Freud's development of the concept

Freud first described the practice of undoing in his 1909 "Notes upon a Case of Obsessional Neurosis". Here he recounted how his patient (the "Rat Man") first removed a stone from the road in case his lady's carriage should overturn upon it, and thereafter 'felt obliged to go back and replace the stone in its original position in the middle of the road'. [2] Freud argued that his 'undoing this deed of love by replacing the stone where...her carriage might come to grief against it...was determined by a motive contrary to that which produced the first part' [3] by hate, not love.

It was two decades later in 1926 that he formalised the ego defense as' undoing what has been done....it is, as it were, negative magic, and endeavours, by means of motor symbolism, to blow away not merely the consequences of some event (or experience or impression) but the event itself'. [4] Freud then went on to use '"undoing" what has been done...[as] good enough grounds for re-introducing the old concept of defence, which can cover all these processes that have the same purpose—namely the protection of the ego against instinctual demands' [5] —one of the major technical advances of his later years.

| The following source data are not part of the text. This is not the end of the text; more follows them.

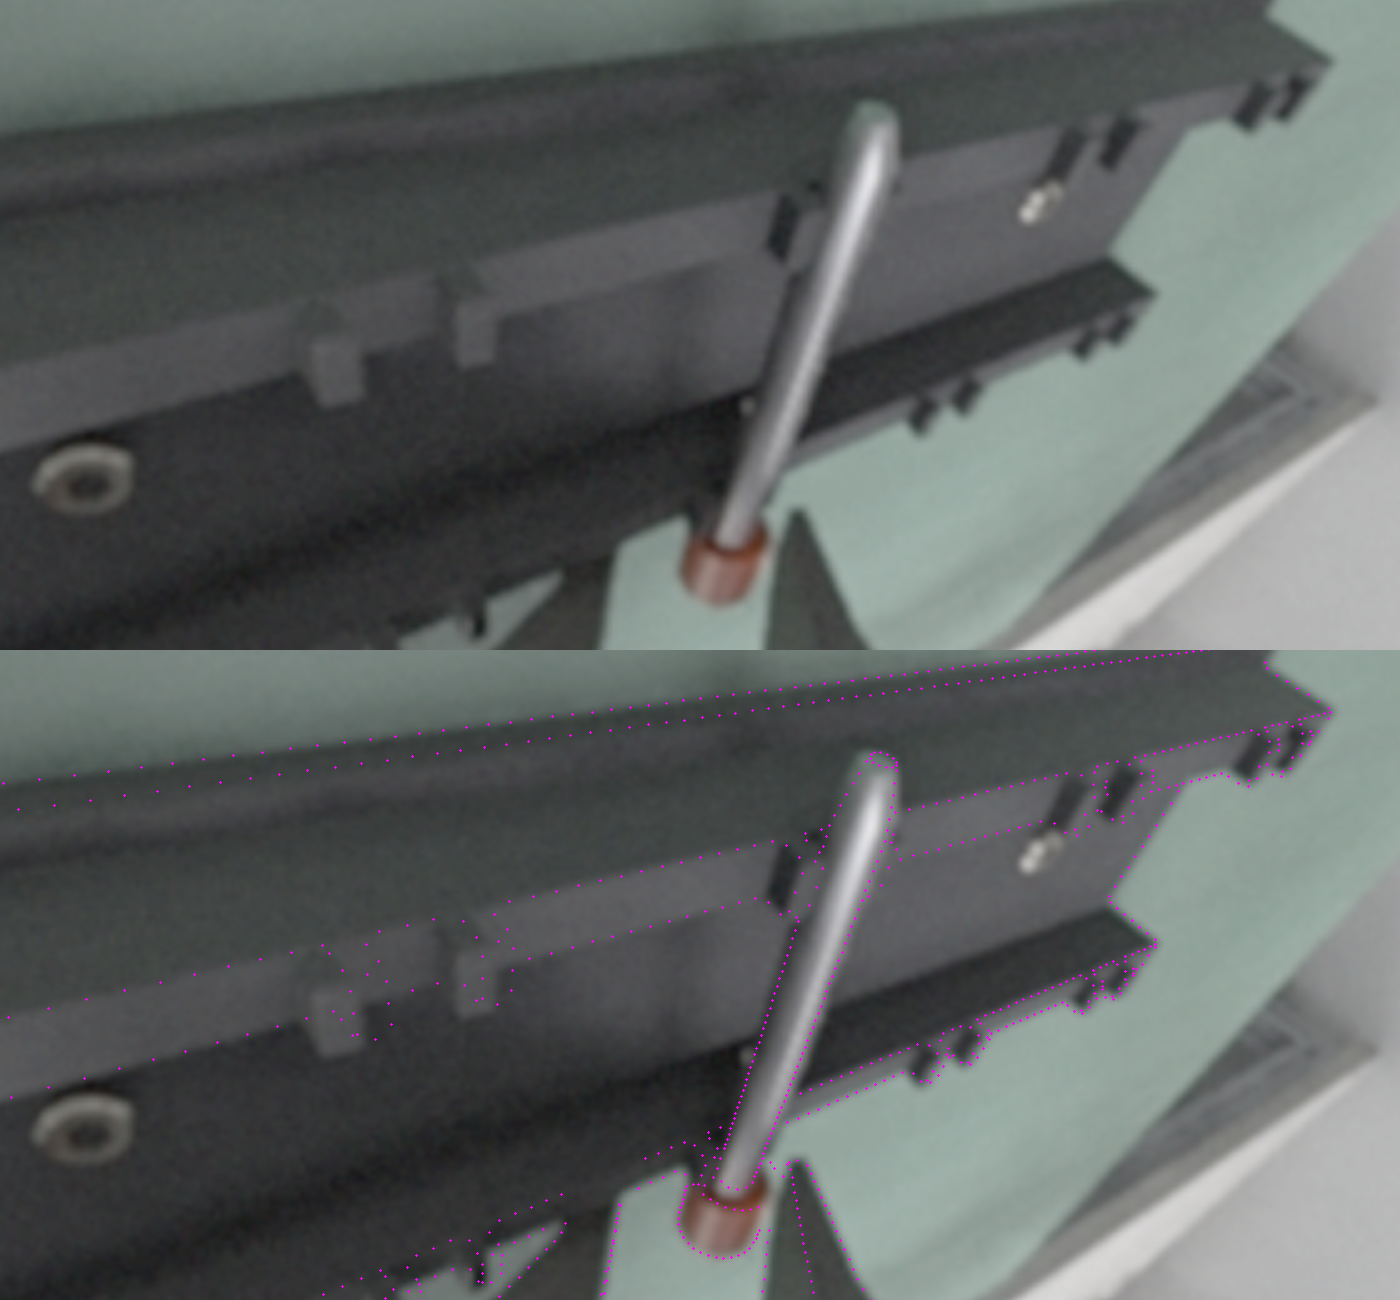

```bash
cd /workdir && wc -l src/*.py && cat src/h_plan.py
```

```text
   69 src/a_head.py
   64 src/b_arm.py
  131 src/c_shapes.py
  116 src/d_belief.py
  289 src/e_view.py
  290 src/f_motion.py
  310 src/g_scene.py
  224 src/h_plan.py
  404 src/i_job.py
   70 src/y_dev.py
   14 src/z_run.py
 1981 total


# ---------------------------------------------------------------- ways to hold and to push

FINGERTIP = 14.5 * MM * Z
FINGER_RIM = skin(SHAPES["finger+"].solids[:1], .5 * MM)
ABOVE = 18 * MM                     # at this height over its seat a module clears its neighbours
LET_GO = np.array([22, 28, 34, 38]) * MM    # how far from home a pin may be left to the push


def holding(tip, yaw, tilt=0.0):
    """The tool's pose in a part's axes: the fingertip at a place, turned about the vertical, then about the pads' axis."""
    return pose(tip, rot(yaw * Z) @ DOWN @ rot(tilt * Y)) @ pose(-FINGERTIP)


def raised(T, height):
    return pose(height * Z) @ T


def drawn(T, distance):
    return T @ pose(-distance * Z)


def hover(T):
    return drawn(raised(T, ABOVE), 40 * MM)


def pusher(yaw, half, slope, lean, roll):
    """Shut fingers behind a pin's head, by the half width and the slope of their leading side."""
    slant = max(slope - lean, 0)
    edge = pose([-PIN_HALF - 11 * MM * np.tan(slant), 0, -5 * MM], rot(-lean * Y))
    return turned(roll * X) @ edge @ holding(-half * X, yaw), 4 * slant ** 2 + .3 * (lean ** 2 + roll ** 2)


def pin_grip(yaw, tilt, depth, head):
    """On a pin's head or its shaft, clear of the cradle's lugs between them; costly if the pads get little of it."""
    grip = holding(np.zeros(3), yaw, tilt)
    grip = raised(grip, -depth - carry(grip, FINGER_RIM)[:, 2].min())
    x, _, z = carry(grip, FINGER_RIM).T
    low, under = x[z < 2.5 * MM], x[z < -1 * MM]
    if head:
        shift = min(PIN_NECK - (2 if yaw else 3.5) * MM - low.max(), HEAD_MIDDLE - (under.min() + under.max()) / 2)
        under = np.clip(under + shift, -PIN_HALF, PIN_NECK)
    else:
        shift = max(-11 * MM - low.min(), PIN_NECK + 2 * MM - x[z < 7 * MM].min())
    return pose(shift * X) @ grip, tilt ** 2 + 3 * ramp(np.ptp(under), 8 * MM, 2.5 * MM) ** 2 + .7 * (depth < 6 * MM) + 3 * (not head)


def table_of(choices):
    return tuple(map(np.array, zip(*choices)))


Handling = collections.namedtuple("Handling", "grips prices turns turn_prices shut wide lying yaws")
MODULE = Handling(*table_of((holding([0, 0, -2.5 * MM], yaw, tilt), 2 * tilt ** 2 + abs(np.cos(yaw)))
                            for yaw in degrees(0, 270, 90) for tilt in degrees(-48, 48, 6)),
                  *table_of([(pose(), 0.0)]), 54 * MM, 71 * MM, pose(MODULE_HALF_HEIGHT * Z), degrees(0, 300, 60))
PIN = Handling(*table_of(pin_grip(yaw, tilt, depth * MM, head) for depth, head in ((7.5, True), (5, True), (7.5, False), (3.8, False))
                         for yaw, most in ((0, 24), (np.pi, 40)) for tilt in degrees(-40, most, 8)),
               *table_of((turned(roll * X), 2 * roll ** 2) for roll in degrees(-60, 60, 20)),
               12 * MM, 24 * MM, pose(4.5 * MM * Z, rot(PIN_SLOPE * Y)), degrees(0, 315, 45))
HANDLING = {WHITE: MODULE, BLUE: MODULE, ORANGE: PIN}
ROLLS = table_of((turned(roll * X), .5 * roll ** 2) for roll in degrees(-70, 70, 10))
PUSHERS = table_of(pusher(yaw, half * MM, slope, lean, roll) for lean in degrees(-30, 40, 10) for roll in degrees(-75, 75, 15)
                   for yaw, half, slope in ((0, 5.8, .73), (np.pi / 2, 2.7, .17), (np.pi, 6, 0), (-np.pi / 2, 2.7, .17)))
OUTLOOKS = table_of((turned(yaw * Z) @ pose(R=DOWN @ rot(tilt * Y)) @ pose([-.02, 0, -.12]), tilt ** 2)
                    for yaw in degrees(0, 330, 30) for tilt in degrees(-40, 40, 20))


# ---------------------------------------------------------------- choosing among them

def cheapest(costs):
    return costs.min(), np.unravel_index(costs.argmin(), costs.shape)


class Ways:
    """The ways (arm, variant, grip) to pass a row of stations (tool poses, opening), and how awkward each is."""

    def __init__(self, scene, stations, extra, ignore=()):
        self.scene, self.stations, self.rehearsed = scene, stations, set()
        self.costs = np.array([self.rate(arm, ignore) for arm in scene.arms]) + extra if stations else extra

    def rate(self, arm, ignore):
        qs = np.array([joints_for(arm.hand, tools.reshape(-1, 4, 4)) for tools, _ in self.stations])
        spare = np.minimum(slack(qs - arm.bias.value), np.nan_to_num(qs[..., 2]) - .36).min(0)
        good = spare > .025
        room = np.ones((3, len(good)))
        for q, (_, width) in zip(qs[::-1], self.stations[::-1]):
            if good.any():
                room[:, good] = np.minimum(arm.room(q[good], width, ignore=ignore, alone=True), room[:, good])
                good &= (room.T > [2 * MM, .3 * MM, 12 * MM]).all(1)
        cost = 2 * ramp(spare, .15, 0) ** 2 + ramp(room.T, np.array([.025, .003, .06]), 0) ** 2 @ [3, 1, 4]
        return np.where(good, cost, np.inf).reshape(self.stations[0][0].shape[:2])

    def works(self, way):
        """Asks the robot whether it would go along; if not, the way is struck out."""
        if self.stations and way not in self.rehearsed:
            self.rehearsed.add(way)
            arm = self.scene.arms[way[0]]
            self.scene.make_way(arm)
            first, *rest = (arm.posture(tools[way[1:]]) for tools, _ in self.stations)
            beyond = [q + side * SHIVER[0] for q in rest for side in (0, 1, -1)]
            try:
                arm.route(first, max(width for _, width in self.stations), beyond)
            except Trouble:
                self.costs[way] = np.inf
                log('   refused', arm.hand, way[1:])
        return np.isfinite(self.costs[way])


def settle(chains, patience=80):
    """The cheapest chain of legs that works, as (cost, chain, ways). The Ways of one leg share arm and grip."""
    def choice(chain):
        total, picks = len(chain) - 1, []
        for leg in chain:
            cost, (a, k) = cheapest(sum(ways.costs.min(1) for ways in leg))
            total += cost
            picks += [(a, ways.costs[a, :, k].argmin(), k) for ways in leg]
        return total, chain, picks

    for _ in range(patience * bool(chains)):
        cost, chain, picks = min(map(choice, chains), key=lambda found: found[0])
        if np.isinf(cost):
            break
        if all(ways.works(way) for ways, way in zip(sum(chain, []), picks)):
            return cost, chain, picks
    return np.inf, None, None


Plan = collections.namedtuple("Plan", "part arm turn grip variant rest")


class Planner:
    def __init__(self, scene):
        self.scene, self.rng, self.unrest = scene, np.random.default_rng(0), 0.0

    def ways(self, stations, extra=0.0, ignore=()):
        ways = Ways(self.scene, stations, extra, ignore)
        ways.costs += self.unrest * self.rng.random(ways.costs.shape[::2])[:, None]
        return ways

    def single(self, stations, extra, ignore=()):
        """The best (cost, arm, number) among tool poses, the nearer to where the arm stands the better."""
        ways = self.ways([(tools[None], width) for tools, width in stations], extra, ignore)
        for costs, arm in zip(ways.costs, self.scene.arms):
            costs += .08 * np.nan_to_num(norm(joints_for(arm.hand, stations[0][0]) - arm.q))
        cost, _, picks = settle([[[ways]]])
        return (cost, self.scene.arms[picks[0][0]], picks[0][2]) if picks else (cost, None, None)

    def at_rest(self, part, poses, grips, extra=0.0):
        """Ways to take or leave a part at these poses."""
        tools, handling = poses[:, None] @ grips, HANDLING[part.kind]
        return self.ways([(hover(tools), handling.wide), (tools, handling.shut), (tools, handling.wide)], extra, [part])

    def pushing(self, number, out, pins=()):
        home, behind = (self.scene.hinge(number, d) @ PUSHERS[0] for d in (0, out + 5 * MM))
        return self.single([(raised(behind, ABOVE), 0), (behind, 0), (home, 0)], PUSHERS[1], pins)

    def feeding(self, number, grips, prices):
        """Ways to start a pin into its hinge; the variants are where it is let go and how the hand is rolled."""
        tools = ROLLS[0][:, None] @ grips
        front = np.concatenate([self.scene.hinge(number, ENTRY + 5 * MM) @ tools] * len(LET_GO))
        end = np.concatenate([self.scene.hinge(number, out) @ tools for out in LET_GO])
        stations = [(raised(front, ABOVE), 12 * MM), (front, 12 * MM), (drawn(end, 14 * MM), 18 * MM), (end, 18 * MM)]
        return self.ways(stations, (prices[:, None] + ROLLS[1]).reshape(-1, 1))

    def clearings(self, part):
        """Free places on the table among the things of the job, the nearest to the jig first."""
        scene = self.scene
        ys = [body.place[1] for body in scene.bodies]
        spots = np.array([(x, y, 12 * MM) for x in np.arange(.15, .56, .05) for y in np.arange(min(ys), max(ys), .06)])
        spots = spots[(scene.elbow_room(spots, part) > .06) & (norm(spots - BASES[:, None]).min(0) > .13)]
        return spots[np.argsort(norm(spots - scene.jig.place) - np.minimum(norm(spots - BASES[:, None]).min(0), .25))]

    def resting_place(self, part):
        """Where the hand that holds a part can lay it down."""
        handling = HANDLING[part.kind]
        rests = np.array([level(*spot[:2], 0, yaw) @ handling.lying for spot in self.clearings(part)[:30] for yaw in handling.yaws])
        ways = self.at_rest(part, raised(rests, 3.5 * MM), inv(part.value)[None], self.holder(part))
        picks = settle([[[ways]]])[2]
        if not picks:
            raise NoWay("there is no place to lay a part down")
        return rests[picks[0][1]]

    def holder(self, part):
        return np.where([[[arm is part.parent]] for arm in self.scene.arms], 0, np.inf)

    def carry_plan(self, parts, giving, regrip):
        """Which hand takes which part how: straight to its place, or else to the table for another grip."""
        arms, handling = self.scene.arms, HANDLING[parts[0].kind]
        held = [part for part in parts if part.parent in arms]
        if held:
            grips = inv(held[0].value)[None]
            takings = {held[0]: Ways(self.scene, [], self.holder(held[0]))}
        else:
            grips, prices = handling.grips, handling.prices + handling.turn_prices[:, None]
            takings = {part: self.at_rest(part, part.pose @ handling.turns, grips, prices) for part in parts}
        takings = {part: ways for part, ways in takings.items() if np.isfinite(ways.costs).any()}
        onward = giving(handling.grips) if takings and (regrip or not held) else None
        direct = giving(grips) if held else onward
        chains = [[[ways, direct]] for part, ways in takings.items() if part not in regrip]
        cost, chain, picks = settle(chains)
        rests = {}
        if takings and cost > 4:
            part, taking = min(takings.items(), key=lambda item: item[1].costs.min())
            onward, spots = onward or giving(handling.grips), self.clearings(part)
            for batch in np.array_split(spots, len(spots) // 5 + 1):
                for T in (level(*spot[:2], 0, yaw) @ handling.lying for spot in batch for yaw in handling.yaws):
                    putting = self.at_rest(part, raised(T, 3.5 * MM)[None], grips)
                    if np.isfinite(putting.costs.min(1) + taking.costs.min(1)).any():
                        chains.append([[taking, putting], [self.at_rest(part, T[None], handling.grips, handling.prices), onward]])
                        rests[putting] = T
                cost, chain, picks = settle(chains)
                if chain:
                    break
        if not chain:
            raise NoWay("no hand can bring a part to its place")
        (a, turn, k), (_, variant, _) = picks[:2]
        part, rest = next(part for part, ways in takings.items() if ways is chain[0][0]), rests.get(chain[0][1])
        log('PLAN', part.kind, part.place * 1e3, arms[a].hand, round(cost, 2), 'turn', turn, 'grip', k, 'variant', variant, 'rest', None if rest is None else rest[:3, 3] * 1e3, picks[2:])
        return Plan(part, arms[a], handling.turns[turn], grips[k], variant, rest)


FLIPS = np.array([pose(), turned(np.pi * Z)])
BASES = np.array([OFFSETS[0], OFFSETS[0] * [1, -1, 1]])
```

In psychoanalysis after Freud

The first psychoanalytic half-century saw several writers exploring the concept of undoing in Freud's wake. Anna Freud listed it among the ego mechanisms; Ernest Jones and Ella Freeman Sharpe both wrote articles linking it with 'actions and attitudes aimed at the undoing of imaginative destructions. Strivings for reparation may...be the main motive'. [6] Otto Fenichel devoted a substantial section of his "mechanism of defense" to summarizing past work in his encyclopedic Theory of Neurosis: he was especially interested in how 'the undoing sometimes does not consist in a compulsion to do the opposite of what has been done previously but in a compulsion to repeat the very same act...with the opposite unconscious meaning'. [7]

The second half of the twentieth century saw little new theoretical or creative work around the concept. Jean Laplanche and J. B. Pontalis laid stress on how 'Undoing in the pathological sense is directed at the act's very reality, and the aim is to suppress it absolutely, as though time were reversed'. [8] The Freud encyclopedia highlighted how 'Acts of expiation can be seen as forms of undoing'; [9] George Eman Vaillant placed undoing among the neurotic defenses in his hierarchy of defense mechanisms.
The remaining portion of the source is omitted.